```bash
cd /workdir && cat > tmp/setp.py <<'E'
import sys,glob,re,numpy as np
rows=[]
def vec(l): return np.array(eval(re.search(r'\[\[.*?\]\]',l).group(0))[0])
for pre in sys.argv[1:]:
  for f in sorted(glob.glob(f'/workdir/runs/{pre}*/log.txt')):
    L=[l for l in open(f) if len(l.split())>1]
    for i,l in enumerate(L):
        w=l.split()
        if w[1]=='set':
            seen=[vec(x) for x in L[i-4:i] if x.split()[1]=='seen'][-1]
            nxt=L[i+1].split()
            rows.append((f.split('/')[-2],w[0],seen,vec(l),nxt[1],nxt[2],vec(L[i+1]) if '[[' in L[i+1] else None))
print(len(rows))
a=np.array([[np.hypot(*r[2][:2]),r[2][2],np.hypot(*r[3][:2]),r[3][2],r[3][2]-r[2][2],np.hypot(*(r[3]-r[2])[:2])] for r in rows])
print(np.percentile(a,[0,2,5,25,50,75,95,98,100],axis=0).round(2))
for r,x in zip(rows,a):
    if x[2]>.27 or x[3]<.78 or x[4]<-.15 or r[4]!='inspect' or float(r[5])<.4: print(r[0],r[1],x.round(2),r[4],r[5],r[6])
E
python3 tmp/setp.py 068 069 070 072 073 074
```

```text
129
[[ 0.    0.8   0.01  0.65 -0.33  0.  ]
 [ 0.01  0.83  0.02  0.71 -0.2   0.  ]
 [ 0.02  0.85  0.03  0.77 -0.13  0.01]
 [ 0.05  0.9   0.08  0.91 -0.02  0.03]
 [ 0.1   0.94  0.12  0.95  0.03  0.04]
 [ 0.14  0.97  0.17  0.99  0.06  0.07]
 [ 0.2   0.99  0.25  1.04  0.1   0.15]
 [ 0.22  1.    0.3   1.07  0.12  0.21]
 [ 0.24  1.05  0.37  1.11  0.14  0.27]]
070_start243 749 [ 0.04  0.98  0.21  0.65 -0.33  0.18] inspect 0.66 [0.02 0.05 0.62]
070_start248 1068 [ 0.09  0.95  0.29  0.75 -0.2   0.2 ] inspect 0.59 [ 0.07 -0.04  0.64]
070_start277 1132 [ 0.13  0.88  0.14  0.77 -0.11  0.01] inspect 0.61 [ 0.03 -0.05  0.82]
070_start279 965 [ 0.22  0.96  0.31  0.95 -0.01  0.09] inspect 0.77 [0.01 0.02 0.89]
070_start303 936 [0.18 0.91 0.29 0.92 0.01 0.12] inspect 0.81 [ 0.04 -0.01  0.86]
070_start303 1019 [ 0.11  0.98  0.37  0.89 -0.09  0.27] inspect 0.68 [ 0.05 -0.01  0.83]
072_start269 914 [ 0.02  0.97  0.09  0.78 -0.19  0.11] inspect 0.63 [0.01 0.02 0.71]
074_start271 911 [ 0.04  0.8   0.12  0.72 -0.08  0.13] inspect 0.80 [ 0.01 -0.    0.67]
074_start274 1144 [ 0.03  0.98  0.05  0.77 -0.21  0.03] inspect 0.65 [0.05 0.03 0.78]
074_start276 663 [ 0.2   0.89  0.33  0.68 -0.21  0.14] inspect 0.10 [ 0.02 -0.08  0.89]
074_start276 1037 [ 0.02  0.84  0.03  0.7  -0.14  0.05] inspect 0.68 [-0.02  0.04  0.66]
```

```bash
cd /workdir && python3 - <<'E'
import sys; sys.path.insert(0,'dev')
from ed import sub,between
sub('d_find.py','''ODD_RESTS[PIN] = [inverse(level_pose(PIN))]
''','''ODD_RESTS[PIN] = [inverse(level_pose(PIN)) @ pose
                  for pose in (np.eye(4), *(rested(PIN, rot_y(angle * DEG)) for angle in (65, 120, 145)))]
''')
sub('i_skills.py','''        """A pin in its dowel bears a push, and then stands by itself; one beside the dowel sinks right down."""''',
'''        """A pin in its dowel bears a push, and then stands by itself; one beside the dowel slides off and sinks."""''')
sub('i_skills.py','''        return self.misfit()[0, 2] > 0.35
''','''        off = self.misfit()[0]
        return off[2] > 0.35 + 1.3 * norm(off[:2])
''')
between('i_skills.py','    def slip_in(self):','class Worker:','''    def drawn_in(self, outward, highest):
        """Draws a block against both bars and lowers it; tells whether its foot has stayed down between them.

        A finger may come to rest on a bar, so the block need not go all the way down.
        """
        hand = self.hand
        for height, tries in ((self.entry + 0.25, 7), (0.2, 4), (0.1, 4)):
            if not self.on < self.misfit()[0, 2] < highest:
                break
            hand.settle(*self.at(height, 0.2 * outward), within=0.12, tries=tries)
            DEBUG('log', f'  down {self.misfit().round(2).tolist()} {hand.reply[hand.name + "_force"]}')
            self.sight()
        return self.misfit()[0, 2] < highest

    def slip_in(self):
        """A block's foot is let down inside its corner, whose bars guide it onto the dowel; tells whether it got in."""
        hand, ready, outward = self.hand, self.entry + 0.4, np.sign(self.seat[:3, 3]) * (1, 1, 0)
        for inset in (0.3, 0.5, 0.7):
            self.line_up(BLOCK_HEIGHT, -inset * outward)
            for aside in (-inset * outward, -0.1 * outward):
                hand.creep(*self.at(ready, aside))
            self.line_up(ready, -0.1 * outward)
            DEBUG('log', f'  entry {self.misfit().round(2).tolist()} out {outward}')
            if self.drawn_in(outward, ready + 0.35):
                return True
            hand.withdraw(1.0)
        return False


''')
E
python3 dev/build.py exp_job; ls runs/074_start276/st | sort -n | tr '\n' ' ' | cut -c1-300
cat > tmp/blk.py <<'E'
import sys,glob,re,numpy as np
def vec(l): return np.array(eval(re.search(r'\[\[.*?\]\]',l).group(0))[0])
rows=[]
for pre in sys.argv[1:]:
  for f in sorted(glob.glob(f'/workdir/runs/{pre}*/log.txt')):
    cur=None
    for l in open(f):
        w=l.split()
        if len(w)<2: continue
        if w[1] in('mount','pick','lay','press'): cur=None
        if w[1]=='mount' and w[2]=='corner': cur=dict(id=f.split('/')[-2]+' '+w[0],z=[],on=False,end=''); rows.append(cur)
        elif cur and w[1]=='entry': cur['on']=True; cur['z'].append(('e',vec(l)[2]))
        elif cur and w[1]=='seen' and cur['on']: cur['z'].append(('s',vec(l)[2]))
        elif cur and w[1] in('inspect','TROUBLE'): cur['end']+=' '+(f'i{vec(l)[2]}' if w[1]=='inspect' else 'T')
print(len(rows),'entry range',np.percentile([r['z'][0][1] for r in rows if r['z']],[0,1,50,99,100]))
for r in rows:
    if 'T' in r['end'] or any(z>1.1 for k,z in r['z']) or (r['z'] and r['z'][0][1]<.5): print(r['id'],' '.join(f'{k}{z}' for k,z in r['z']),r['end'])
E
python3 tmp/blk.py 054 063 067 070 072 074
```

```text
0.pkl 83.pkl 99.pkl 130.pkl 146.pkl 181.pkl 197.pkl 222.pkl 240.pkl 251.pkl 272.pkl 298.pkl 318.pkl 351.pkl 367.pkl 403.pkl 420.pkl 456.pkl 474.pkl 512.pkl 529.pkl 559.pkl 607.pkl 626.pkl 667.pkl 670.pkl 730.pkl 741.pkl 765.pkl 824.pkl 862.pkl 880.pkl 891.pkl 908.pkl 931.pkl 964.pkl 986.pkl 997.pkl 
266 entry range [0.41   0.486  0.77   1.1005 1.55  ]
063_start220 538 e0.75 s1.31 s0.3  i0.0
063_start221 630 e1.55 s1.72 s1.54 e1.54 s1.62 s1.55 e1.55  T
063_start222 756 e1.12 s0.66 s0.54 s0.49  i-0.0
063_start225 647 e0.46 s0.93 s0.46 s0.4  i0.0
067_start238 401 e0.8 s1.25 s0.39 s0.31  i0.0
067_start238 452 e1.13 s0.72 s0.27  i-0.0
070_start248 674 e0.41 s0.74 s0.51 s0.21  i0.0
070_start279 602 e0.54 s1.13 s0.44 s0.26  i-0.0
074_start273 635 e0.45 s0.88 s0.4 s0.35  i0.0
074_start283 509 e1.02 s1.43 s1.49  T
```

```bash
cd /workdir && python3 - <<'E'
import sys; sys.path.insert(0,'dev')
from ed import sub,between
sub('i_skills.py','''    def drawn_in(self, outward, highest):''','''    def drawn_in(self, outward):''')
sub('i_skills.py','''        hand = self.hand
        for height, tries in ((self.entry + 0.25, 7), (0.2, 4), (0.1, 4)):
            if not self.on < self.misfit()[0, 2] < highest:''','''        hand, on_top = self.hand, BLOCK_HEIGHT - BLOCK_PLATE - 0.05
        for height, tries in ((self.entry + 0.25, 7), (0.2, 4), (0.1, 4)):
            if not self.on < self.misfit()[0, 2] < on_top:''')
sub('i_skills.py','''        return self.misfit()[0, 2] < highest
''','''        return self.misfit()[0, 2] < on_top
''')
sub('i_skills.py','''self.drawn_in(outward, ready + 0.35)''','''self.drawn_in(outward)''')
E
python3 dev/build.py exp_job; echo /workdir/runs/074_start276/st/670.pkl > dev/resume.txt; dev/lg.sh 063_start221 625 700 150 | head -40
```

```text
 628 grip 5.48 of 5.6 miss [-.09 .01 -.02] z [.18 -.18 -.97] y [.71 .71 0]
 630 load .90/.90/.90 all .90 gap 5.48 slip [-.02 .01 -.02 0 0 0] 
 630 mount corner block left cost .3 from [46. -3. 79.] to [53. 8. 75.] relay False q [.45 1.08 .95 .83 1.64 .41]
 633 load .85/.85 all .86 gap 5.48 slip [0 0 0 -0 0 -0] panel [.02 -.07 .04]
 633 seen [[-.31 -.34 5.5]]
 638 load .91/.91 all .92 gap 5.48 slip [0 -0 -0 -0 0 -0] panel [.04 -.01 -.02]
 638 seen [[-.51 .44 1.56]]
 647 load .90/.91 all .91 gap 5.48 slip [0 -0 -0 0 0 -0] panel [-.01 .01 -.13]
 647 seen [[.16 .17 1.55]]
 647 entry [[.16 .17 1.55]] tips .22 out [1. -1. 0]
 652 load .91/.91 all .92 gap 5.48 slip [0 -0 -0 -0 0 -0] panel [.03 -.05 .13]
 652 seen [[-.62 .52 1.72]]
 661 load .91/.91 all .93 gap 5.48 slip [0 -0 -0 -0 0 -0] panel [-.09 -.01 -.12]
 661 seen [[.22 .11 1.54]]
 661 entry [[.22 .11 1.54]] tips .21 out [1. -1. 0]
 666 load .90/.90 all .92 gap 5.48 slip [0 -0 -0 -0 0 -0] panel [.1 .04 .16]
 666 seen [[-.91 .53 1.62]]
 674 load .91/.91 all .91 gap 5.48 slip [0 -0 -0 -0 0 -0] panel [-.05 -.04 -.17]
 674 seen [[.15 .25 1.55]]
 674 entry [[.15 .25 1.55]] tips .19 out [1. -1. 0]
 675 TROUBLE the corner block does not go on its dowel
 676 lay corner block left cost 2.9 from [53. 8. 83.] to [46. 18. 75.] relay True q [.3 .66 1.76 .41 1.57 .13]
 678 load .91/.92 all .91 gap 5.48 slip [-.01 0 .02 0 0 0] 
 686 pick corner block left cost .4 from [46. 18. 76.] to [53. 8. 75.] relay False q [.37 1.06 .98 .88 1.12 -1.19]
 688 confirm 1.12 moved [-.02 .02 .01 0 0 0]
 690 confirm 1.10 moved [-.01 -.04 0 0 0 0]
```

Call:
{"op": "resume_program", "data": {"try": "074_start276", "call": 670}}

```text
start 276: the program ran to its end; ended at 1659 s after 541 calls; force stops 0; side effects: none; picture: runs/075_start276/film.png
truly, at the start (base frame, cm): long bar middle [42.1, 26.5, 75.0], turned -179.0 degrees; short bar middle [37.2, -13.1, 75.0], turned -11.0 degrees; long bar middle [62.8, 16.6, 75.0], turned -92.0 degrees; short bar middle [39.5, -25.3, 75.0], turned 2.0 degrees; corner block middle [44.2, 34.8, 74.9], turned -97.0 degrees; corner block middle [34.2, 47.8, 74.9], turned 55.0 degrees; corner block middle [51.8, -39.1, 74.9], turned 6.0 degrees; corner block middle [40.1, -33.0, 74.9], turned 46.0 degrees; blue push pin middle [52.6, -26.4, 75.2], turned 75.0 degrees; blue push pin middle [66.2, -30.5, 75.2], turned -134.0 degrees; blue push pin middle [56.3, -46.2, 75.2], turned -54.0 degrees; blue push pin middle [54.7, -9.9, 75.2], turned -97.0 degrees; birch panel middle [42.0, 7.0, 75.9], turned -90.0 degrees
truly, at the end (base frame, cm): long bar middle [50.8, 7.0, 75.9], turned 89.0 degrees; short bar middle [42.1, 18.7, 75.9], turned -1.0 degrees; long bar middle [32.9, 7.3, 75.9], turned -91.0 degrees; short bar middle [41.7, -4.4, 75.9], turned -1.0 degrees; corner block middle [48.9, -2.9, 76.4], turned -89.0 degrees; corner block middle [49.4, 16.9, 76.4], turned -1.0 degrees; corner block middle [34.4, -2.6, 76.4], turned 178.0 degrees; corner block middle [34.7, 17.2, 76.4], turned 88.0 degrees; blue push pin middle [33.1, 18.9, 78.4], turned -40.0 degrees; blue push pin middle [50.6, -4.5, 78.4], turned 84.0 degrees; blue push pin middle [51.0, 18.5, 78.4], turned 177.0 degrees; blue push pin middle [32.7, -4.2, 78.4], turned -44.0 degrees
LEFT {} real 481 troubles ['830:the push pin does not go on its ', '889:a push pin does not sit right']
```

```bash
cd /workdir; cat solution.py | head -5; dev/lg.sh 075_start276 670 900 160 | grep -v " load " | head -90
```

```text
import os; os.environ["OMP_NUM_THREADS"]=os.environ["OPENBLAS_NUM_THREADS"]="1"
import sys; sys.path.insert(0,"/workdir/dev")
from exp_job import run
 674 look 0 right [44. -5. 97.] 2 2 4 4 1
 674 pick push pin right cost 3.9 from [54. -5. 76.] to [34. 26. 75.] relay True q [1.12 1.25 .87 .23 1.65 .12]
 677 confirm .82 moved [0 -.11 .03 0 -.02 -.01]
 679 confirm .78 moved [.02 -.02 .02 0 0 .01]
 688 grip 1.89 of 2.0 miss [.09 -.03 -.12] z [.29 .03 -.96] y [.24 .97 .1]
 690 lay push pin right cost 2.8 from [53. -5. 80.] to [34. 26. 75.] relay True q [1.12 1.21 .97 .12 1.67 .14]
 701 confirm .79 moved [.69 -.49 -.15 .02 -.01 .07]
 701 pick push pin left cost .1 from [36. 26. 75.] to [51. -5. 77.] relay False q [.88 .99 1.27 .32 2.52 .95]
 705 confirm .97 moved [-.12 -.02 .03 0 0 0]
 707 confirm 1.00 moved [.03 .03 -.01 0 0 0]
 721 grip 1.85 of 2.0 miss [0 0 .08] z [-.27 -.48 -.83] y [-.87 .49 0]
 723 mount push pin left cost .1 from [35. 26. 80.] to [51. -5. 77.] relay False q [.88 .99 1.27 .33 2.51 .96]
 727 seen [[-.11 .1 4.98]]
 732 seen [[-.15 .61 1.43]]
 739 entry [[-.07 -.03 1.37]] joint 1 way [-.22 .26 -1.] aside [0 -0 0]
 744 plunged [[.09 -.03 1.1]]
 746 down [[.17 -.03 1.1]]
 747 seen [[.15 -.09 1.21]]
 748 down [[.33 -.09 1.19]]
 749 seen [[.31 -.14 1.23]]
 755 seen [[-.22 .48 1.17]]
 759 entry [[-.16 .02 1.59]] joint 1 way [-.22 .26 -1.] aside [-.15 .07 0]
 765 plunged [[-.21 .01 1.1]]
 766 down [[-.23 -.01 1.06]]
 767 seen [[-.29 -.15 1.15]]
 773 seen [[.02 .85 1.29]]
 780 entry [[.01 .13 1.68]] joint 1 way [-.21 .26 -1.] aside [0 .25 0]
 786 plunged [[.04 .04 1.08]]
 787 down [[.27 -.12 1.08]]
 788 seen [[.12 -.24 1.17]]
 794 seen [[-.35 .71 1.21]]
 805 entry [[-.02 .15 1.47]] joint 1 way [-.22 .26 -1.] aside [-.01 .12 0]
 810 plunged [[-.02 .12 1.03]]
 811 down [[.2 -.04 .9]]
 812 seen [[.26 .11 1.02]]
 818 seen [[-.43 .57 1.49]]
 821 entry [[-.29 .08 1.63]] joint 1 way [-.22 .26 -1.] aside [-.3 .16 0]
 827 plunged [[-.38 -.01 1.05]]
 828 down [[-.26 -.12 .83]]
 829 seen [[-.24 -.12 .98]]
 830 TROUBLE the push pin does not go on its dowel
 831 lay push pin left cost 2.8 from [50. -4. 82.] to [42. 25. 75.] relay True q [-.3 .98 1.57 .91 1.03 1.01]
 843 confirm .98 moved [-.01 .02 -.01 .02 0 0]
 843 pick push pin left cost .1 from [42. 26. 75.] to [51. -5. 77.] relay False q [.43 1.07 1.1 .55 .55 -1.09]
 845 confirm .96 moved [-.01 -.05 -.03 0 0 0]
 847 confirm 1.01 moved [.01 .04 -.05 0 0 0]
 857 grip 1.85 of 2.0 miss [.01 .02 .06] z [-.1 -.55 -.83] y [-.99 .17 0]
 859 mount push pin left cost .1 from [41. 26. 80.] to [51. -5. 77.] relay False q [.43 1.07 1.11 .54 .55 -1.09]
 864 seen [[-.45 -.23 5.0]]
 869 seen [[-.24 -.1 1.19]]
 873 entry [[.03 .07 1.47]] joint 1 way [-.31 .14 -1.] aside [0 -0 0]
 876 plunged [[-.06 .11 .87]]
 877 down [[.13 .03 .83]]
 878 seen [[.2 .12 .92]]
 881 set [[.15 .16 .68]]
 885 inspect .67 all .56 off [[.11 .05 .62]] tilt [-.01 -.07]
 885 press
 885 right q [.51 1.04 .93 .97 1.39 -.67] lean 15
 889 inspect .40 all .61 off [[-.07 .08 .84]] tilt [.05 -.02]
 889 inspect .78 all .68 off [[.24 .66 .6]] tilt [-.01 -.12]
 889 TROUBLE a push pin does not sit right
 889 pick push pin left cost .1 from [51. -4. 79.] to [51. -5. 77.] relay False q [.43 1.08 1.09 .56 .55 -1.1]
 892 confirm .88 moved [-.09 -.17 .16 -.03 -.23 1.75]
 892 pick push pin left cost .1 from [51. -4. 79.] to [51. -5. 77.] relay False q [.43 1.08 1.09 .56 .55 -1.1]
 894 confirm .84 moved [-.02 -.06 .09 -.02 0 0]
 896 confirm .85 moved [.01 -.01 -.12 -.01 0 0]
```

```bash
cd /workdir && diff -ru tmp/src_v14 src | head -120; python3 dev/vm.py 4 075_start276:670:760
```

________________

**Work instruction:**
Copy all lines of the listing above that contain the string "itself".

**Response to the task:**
sub('i_skills.py','''        """A pin in its dowel bears a push, and then stands by itself; one beside the dowel sinks right down."""''',
'''        """A pin in its dowel bears a push, and then stands by itself; one beside the dowel slides off and sinks."""''')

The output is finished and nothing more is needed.